Local zoning boards have broad discretion in considering applications for variances, and judicial review is limited to determining whether the action taken by the board was illegal, arbitrary, or an abuse of discretion. Ifrah v. Utschig, 98 NY2d 304, 308 (2002). A determination of a zoning board should be sustained on judicial review if it has a rational basis and is supported by substantial evidence. Pecoraro v. Board of Appeals, 2 NY3d 608, 613 (2004). The rationale for this rule is that "local officials generally possess the familiarity with local conditions necessary to make the often sensitive planning decisions which affect the development of their community". Id. Here, the zoning board based its determination on its application of the local laws, the detriment of the surrounding community and the preservation of the character of the neighborhood in denying the Petitioner's business expansions.

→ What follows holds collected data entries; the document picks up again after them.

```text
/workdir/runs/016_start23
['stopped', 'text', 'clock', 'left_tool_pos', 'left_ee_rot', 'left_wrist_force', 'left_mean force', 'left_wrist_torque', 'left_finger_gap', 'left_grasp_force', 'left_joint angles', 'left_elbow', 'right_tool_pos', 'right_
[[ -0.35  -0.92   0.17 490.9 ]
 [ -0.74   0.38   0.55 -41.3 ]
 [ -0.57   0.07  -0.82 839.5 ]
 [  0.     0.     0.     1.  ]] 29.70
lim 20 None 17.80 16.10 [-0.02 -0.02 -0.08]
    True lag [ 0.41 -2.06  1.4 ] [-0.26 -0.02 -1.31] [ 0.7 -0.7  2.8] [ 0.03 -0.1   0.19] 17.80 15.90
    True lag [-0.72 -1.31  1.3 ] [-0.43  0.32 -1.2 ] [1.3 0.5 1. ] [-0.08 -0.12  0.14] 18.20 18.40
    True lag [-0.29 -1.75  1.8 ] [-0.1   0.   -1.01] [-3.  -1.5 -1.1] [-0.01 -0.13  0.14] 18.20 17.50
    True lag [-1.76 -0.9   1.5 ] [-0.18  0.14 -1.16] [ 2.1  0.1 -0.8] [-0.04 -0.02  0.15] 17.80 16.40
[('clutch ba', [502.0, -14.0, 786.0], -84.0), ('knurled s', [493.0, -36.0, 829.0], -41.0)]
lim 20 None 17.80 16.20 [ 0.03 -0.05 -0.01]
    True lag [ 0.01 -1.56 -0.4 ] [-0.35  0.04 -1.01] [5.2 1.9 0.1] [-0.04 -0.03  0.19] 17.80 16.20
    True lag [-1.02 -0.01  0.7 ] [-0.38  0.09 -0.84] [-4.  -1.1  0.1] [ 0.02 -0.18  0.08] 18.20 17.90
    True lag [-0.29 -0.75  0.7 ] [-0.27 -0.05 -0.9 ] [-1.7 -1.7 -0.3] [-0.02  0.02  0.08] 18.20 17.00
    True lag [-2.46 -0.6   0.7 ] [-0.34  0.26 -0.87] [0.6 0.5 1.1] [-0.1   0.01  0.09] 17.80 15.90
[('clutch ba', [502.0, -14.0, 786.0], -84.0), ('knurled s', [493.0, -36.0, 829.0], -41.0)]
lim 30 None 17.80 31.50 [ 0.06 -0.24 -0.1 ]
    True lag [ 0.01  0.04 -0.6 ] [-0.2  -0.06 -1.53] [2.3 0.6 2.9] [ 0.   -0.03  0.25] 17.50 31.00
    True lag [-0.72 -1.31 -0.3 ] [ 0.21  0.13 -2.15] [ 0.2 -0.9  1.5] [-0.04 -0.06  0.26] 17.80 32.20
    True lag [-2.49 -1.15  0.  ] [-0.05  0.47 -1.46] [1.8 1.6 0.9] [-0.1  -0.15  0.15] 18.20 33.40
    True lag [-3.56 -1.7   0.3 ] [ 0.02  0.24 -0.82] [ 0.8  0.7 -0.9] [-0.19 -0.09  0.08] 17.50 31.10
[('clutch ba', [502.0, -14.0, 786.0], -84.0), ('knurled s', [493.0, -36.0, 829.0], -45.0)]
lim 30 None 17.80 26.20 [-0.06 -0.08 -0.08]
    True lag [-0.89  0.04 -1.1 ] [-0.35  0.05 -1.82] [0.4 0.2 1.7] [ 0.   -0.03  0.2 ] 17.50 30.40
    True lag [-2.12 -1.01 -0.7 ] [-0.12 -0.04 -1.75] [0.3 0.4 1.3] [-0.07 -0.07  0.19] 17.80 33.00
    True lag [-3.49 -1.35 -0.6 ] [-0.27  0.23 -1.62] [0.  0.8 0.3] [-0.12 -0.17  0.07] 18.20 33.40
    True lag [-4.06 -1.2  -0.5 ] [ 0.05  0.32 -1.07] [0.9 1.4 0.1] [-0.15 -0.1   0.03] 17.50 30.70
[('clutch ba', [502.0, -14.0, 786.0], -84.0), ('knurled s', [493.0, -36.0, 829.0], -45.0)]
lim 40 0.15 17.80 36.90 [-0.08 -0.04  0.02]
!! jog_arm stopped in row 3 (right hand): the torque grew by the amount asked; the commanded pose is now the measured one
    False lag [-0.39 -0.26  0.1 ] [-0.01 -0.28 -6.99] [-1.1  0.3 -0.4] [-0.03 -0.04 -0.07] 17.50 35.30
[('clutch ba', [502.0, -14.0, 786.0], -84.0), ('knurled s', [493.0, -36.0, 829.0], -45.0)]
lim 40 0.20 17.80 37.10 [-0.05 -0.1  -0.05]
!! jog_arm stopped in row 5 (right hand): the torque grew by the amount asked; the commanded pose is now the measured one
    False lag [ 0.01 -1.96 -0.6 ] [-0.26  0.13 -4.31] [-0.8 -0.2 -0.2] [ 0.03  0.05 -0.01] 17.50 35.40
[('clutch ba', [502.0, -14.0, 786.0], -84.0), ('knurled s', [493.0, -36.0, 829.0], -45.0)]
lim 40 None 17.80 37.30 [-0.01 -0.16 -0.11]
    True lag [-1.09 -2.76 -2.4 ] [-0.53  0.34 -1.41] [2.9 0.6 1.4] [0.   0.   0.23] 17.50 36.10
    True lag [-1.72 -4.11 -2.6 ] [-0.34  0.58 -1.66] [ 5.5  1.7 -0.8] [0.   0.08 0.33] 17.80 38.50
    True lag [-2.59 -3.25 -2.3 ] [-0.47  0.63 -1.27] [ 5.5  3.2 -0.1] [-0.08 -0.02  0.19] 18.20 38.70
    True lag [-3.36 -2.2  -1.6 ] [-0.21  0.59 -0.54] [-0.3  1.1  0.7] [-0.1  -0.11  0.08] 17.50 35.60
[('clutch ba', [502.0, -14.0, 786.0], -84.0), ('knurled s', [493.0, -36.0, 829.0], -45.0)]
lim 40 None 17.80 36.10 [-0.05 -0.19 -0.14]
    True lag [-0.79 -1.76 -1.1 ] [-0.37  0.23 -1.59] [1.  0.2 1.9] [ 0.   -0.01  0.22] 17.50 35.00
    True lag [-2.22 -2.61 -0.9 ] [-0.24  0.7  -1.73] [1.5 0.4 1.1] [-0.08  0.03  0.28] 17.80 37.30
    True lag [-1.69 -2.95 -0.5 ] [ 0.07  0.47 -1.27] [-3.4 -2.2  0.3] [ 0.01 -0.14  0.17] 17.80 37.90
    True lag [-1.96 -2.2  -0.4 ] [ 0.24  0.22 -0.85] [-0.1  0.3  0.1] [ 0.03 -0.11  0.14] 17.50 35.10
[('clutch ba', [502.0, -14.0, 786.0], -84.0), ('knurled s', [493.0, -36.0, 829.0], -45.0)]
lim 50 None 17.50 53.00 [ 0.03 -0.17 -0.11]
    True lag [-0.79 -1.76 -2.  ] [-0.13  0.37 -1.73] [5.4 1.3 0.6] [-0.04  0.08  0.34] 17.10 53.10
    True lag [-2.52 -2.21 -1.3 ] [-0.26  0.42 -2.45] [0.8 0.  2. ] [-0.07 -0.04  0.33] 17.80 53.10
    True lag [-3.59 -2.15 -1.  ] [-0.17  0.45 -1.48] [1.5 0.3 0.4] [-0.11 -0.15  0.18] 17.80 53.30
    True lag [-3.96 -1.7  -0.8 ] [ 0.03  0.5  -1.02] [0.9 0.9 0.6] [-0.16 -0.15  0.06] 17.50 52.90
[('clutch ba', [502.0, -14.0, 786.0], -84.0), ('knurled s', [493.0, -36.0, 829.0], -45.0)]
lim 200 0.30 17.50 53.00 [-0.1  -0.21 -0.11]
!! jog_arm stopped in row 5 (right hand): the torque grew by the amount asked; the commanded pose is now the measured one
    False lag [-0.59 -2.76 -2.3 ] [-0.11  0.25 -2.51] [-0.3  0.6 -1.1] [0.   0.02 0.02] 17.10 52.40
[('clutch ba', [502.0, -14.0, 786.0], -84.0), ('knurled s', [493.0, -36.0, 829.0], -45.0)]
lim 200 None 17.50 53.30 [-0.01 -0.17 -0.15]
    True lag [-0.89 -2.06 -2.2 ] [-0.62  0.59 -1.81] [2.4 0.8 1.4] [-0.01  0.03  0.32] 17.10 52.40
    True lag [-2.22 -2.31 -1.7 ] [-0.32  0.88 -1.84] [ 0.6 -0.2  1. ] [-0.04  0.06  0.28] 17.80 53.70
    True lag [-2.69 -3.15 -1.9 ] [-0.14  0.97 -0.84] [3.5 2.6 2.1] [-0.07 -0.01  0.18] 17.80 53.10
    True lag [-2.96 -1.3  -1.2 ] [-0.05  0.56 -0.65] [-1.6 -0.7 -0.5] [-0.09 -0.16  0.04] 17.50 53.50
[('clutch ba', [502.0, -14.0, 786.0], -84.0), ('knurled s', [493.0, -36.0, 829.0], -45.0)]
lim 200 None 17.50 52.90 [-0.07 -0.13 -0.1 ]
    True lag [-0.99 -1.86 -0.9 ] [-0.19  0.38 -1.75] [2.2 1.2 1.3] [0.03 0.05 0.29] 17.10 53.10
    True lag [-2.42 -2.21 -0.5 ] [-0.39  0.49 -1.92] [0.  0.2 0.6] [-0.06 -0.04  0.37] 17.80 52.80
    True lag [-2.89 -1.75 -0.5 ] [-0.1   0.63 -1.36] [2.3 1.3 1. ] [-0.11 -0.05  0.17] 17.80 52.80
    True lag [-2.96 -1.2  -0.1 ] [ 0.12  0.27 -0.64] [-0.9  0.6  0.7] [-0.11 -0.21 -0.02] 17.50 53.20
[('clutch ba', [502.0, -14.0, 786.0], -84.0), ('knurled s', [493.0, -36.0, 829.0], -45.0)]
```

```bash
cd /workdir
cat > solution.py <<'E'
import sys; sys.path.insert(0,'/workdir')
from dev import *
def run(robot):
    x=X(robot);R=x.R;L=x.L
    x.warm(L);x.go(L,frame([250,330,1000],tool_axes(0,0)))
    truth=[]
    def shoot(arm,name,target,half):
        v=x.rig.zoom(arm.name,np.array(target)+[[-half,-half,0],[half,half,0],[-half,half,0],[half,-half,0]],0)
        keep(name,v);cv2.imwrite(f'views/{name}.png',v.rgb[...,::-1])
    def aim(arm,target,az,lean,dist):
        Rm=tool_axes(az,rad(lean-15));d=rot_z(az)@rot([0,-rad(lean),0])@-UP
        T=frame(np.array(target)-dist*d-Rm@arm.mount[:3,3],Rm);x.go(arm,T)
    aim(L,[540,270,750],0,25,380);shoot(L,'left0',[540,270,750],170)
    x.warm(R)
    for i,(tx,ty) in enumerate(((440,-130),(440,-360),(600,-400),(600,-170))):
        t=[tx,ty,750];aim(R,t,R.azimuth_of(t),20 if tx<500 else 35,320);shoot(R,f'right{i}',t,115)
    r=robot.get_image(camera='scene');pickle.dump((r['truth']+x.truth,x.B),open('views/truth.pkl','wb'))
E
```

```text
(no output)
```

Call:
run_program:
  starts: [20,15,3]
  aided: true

Additionally, Zoning hearings may be quite informal. Von Kohorn v. Morrell, 9 NY2d 27 (1961). Since a zoning board's actions are entitled to a presumption of regularity, the board's determination will be upheld absent clear evidence that it failed to exercise independent judgment. Kontogiannis v. Fritts, 144 AD2d 850 (1988). Petitioner's unsubstantiated allegation that the ZBA's action was predetermined is insufficient to rebut the presumption that the ZBA exercised independent judgment in reaching the abovementioned conclusions.
Thus, the hearing was reasonably fair and the decision was neither arbitrary nor capricious.
Accordingly, the petition is denied and the proceeding is hereby dismissed. This constitutes the Decision and Order of the Court.